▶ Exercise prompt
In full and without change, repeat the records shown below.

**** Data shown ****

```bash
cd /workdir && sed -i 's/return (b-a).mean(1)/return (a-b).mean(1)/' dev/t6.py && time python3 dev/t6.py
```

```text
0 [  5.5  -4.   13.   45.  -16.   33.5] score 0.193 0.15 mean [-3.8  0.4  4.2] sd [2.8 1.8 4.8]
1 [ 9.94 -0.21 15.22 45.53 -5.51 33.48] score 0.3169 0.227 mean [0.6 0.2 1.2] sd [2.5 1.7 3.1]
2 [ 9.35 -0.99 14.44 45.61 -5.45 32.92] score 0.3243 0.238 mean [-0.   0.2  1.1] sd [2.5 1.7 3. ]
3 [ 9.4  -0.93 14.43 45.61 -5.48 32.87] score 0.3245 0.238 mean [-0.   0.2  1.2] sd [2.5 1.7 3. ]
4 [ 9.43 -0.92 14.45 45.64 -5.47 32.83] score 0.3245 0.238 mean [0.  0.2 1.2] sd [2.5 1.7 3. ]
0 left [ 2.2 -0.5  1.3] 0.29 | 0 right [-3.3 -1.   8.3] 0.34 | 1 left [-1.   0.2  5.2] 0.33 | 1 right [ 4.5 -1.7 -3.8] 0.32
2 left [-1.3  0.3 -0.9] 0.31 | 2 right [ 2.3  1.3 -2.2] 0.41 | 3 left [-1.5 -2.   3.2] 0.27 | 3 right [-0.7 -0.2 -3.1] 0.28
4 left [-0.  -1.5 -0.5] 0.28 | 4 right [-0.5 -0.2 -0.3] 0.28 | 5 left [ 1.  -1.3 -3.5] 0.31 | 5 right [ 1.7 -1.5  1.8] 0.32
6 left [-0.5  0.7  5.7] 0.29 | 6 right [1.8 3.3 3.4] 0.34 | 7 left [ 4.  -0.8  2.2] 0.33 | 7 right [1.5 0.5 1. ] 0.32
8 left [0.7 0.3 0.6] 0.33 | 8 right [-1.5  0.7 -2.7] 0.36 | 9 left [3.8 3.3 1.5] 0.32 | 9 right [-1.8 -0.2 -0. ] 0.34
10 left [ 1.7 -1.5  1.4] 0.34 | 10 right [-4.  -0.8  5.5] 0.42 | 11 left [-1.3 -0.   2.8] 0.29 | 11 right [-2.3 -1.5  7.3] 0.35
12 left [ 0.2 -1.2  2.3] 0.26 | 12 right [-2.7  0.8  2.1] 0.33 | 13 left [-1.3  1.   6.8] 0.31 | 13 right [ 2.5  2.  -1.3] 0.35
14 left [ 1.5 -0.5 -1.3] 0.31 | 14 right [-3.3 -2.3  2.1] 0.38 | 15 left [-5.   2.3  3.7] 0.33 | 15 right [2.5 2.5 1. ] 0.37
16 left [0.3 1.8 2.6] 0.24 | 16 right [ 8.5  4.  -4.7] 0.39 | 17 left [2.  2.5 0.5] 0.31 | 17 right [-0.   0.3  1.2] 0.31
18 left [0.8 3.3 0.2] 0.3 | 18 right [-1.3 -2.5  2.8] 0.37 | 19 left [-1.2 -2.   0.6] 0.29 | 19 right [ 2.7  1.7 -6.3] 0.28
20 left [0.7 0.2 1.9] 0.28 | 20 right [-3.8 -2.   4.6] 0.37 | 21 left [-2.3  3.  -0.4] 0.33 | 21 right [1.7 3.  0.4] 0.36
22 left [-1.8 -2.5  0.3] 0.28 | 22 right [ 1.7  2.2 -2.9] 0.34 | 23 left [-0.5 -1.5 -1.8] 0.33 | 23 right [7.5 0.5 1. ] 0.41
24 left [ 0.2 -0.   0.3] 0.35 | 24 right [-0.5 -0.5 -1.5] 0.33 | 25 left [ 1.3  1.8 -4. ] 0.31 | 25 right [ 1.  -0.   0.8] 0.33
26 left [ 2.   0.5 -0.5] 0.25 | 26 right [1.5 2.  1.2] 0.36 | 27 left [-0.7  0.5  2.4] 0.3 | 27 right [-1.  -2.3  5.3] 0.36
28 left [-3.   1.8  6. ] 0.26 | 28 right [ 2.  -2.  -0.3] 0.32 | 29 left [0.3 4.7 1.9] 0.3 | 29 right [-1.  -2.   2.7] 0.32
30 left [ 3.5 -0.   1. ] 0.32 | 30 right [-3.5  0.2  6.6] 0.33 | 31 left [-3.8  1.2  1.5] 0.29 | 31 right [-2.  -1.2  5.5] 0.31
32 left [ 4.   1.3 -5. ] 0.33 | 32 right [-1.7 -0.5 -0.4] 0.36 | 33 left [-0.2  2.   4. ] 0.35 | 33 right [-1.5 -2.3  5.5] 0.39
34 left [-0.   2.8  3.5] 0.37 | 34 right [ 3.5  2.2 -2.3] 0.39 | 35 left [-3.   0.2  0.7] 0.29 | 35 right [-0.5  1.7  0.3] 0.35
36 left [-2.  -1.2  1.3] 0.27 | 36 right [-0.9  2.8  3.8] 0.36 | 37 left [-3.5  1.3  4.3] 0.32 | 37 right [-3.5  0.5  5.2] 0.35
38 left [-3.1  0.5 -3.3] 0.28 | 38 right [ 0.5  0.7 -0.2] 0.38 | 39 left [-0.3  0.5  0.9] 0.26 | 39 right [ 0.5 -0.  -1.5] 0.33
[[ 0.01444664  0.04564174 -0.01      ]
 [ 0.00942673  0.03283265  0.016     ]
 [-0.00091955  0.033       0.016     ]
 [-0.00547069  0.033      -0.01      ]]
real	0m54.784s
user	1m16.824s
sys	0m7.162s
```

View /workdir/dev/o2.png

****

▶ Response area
```bash
cd /workdir && sed -i 's/return (b-a).mean(1)/return (a-b).mean(1)/' dev/t6.py && time python3 dev/t6.py
```

```text
0 [  5.5  -4.   13.   45.  -16.   33.5] score 0.193 0.15 mean [-3.8  0.4  4.2] sd [2.8 1.8 4.8]
1 [ 9.94 -0.21 15.22 45.53 -5.51 33.48] score 0.3169 0.227 mean [0.6 0.2 1.2] sd [2.5 1.7 3.1]
2 [ 9.35 -0.99 14.44 45.61 -5.45 32.92] score 0.3243 0.238 mean [-0.   0.2  1.1] sd [2.5 1.7 3. ]
3 [ 9.4  -0.93 14.43 45.61 -5.48 32.87] score 0.3245 0.238 mean [-0.   0.2  1.2] sd [2.5 1.7 3. ]
4 [ 9.43 -0.92 14.45 45.64 -5.47 32.83] score 0.3245 0.238 mean [0.  0.2 1.2] sd [2.5 1.7 3. ]
0 left [ 2.2 -0.5  1.3] 0.29 | 0 right [-3.3 -1.   8.3] 0.34 | 1 left [-1.   0.2  5.2] 0.33 | 1 right [ 4.5 -1.7 -3.8] 0.32
2 left [-1.3  0.3 -0.9] 0.31 | 2 right [ 2.3  1.3 -2.2] 0.41 | 3 left [-1.5 -2.   3.2] 0.27 | 3 right [-0.7 -0.2 -3.1] 0.28
4 left [-0.  -1.5 -0.5] 0.28 | 4 right [-0.5 -0.2 -0.3] 0.28 | 5 left [ 1.  -1.3 -3.5] 0.31 | 5 right [ 1.7 -1.5  1.8] 0.32
6 left [-0.5  0.7  5.7] 0.29 | 6 right [1.8 3.3 3.4] 0.34 | 7 left [ 4.  -0.8  2.2] 0.33 | 7 right [1.5 0.5 1. ] 0.32
8 left [0.7 0.3 0.6] 0.33 | 8 right [-1.5  0.7 -2.7] 0.36 | 9 left [3.8 3.3 1.5] 0.32 | 9 right [-1.8 -0.2 -0. ] 0.34
10 left [ 1.7 -1.5  1.4] 0.34 | 10 right [-4.  -0.8  5.5] 0.42 | 11 left [-1.3 -0.   2.8] 0.29 | 11 right [-2.3 -1.5  7.3] 0.35
12 left [ 0.2 -1.2  2.3] 0.26 | 12 right [-2.7  0.8  2.1] 0.33 | 13 left [-1.3  1.   6.8] 0.31 | 13 right [ 2.5  2.  -1.3] 0.35
14 left [ 1.5 -0.5 -1.3] 0.31 | 14 right [-3.3 -2.3  2.1] 0.38 | 15 left [-5.   2.3  3.7] 0.33 | 15 right [2.5 2.5 1. ] 0.37
16 left [0.3 1.8 2.6] 0.24 | 16 right [ 8.5  4.  -4.7] 0.39 | 17 left [2.  2.5 0.5] 0.31 | 17 right [-0.   0.3  1.2] 0.31
18 left [0.8 3.3 0.2] 0.3 | 18 right [-1.3 -2.5  2.8] 0.37 | 19 left [-1.2 -2.   0.6] 0.29 | 19 right [ 2.7  1.7 -6.3] 0.28
20 left [0.7 0.2 1.9] 0.28 | 20 right [-3.8 -2.   4.6] 0.37 | 21 left [-2.3  3.  -0.4] 0.33 | 21 right [1.7 3.  0.4] 0.36
22 left [-1.8 -2.5  0.3] 0.28 | 22 right [ 1.7  2.2 -2.9] 0.34 | 23 left [-0.5 -1.5 -1.8] 0.33 | 23 right [7.5 0.5 1. ] 0.41
24 left [ 0.2 -0.   0.3] 0.35 | 24 right [-0.5 -0.5 -1.5] 0.33 | 25 left [ 1.3  1.8 -4. ] 0.31 | 25 right [ 1.  -0.   0.8] 0.33
26 left [ 2.   0.5 -0.5] 0.25 | 26 right [1.5 2.  1.2] 0.36 | 27 left [-0.7  0.5  2.4] 0.3 | 27 right [-1.  -2.3  5.3] 0.36
28 left [-3.   1.8  6. ] 0.26 | 28 right [ 2.  -2.  -0.3] 0.32 | 29 left [0.3 4.7 1.9] 0.3 | 29 right [-1.  -2.   2.7] 0.32
30 left [ 3.5 -0.   1. ] 0.32 | 30 right [-3.5  0.2  6.6] 0.33 | 31 left [-3.8  1.2  1.5] 0.29 | 31 right [-2.  -1.2  5.5] 0.31
32 left [ 4.   1.3 -5. ] 0.33 | 32 right [-1.7 -0.5 -0.4] 0.36 | 33 left [-0.2  2.   4. ] 0.35 | 33 right [-1.5 -2.3  5.5] 0.39
34 left [-0.   2.8  3.5] 0.37 | 34 right [ 3.5  2.2 -2.3] 0.39 | 35 left [-3.   0.2  0.7] 0.29 | 35 right [-0.5  1.7  0.3] 0.35
36 left [-2.  -1.2  1.3] 0.27 | 36 right [-0.9  2.8  3.8] 0.36 | 37 left [-3.5  1.3  4.3] 0.32 | 37 right [-3.5  0.5  5.2] 0.35
38 left [-3.1  0.5 -3.3] 0.28 | 38 right [ 0.5  0.7 -0.2] 0.38 | 39 left [-0.3  0.5  0.9] 0.26 | 39 right [ 0.5 -0.  -1.5] 0.33
[[ 0.01444664  0.04564174 -0.01      ]
 [ 0.00942673  0.03283265  0.016     ]
 [-0.00091955  0.033       0.016     ]
 [-0.00547069  0.033      -0.01      ]]
real	0m54.784s
user	1m16.824s
sys	0m7.162s
```

View /workdir/dev/o2.png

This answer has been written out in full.